もう誕生日を一緒に祝えんかったとか、そんな事はどうでもよくて
ただ雪が俺から離れていかんかった事が、別れ話ではなかった事が嬉しかった。
「もう別に怒っとらんよ。」
「ほんまに?」
「ああ。それよりも雪の声が聞けて嬉しい・・・・。」
俺のあまりにストレートな言葉に、一瞬驚いたようやったが、
すぐに「私も雅治の声聞きたかった・・・。」と、俺同様珍しく素直な言葉が返ってきた。
「勝手に帰ってゴメン。」
「それはかなりショックやったのぅ。」
「ご、ごめんて!一応メールしたんやけど・・・。読んでないねやろ?」
「全部読まんと削除した。」
「やと思った。」
俺の行動がわかっとったとばかりの雪の言葉がとても嬉しい。
離れとったとしても俺の事を考えとってくれた事が何より嬉しい。
「あんな。私自分の誕生日にお祝いしてもらった事ってほとんどないねん。」
突然語りだした雪の話に相槌を打ちながら先を促す。
「年末の大晦日の前とか忙しい時期やん?だから親も正月に一緒に・・・・って感じやったし、
友達も年末は旅行行ってたり、家の手伝いとかでみんな忙しそうでさ。
だからメールでお祝いはしてくれても、一緒に祝うなんてなかってん。」
確かにこの時期どの家も忙しいだろう。
人の誕生日を祝っとる場合ではないかもしれん。
雪はそんな環境でずっと誕生日を過ごしてきたってことか・・・・。
「だから雅治もきっと忙しいやろうと思ってさ。まさか一緒に過ごしてくれるなんて考えもせんかった。」
「俺が雪の誕生日に一緒に過ごさんはずがないじゃろう?」
「そう・・・・やな・・・。言われたらそうなんやけどな・・・・。ごめん。」
「もう謝らんでもよか。・・・・・・・雪?」
「ん?」
「誕生日おめでとう。」
「え?」
携帯のアラームが鳴り出し、日付が変わり雪の誕生日になった事を知らせている。
きっと携帯の向こうで時間を確かめているのだろう。
「あぁ・・日付変わったんや・・・。」と言う声が聞こえた。
「本当なら逢って直接言いたかったんじゃがな・・・。」
「ホンマすんません・・・・。
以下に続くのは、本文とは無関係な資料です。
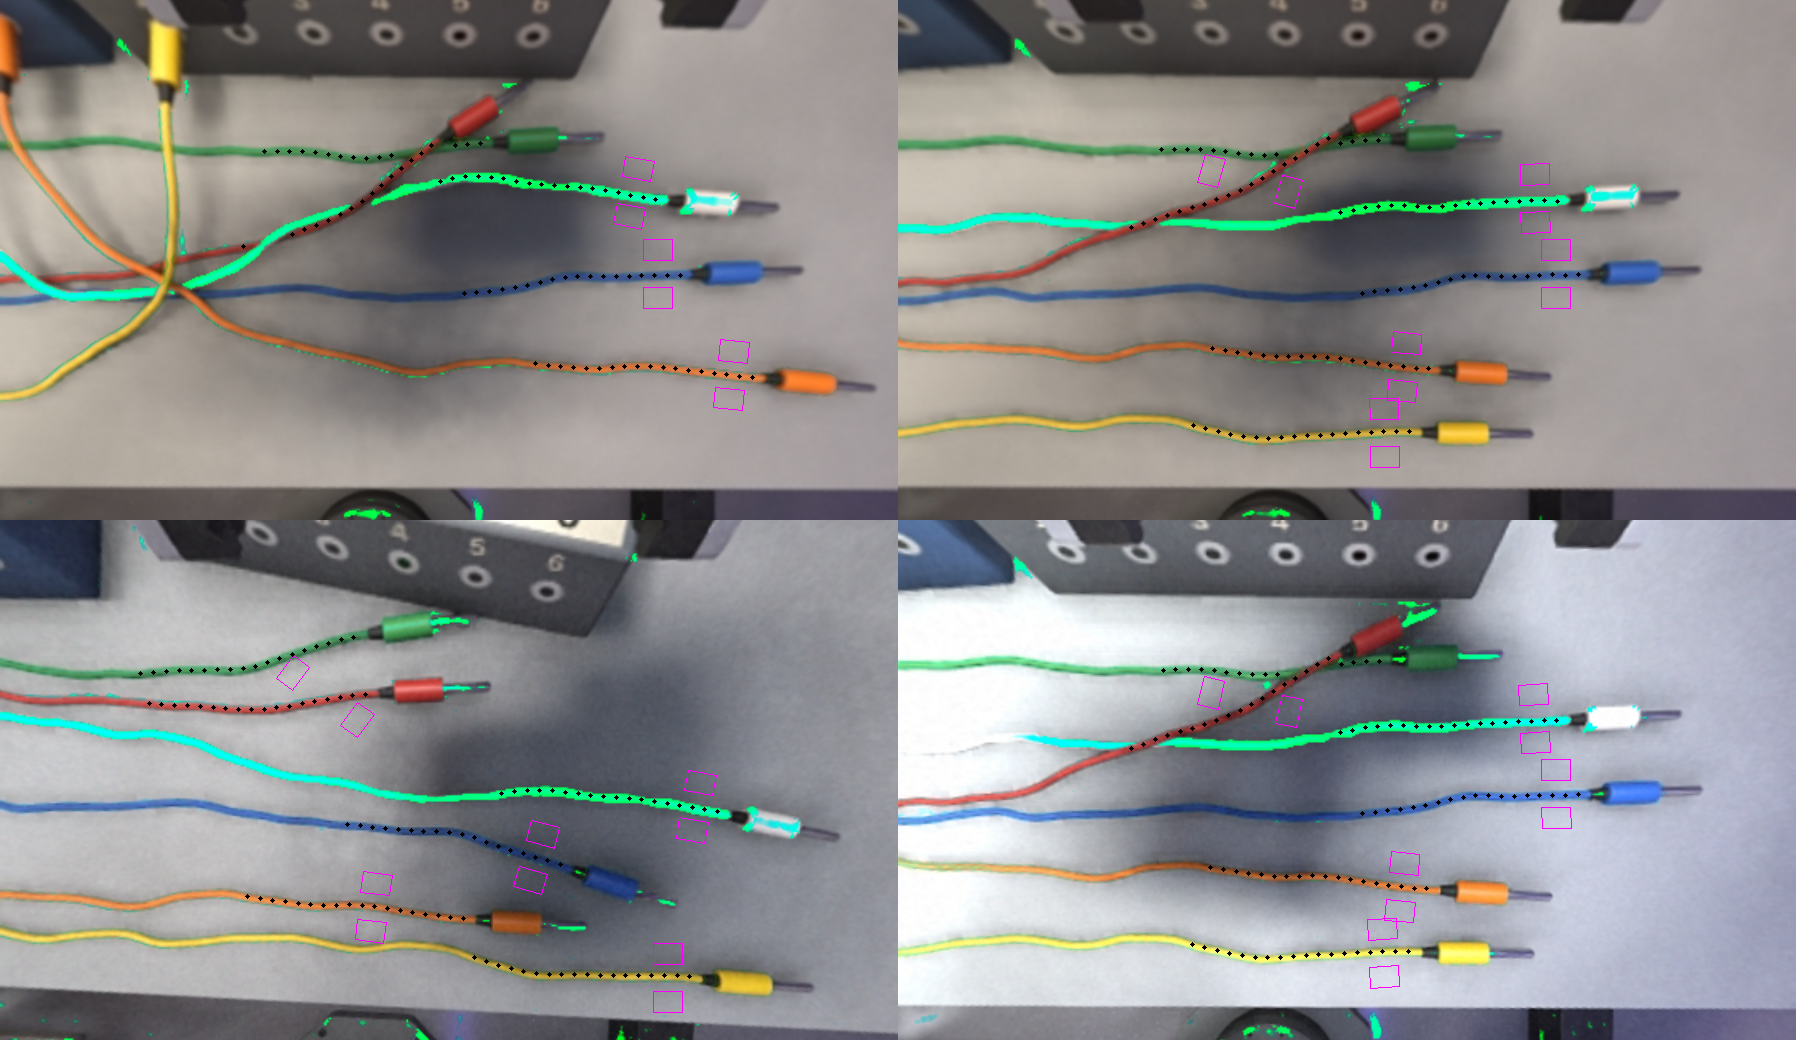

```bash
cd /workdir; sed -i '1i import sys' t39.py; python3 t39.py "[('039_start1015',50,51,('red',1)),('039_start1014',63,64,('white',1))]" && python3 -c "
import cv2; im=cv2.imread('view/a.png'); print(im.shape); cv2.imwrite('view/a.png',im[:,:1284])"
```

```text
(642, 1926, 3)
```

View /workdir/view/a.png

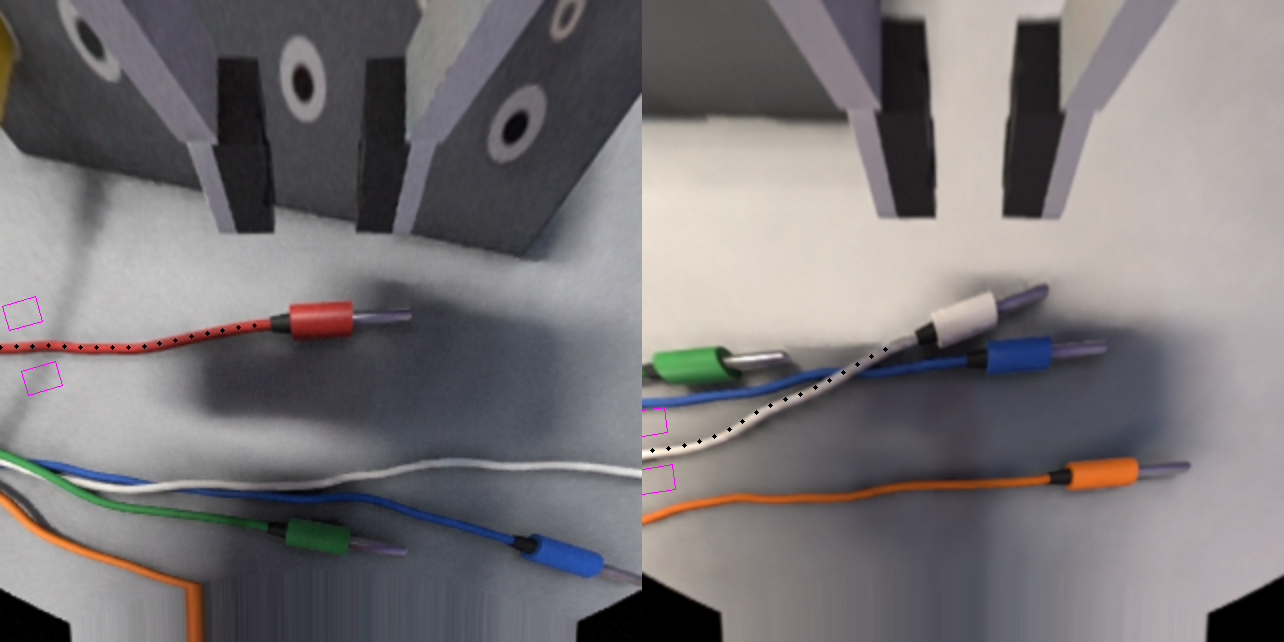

」
「まぁ1番に言えただけでもよかったぜよ。」
「うん。ありがとう。」
笑顔の雪を抱きしめる事も、キスすることもできんが、
声から伝わる感情が、俺に幸せを運んでくる。
俺の声と言葉も、雪に幸せを運べとるんじゃろうか?
「来年からは俺が傍で雪の誕生日を祝うから。だからちゃんと予定空けときんしゃい。」
「雅治・・・。」
「雪が俺の誕生日に幸せをくれたように、俺も雪を幸せにしてやりたいと思っとる。」
「うん・・・・。」
「雪。愛しとるよ。」
「私も・・・愛してるよ。」
「生まれてきてくれて・・・ありがとう。」
こんな事普通なら恥かしくて言えんかったじゃろう。
電話やから言えたセリフやのぅ・・・・。
電話越しの雪もいつもより数倍は素直じゃし、
そう考えたら、こんな誕生日もよかったんかもしれん。
それでもやっり3日分の雪不足はまだまだ解消できそうにない。
夜が明けたら、朝1の新幹線で大阪まで行くとするか?
やっぱり直接逢って「おめでとう」と言ってやりたい。
そして雪の誕生日を独り占めしたい。
それに・・・・・・こんなに俺を悩ませたお仕置きをせんといかんしのう。
数時間後の事を考えながら、俺はそっと笑みを溢す。
抱きしめて、口付けて、思いっきり啼かせながら「おめでとう」と言ってやろう。
だけどその前に・・・・来年からはもうこんな事はないはずだから。
最初で最後の電話越しでのHAPPY BIRTHDAYを・・・・・
HAPPY BIRTHDAY Yuki
****************************************
はい!!おめでとう私!!ww
今日12月30日は私の誕生日です!!
早速仁王に祝ってもらいました!
えへへ。ありがとう!!
このくそ忙しい時期の誕生日。
まじで誕生日にケーキを買ってもらった覚えがありません。
正月にまとめて一緒に・・・・って感じでした。
高校くらいになれば好き勝手やってましたけどね。
今日は私の誕生祭って事で一人盛り上がっていきたいと思います!!
皆さんの忙しいでしょうが、一休み程度に絡んでやってください。(笑)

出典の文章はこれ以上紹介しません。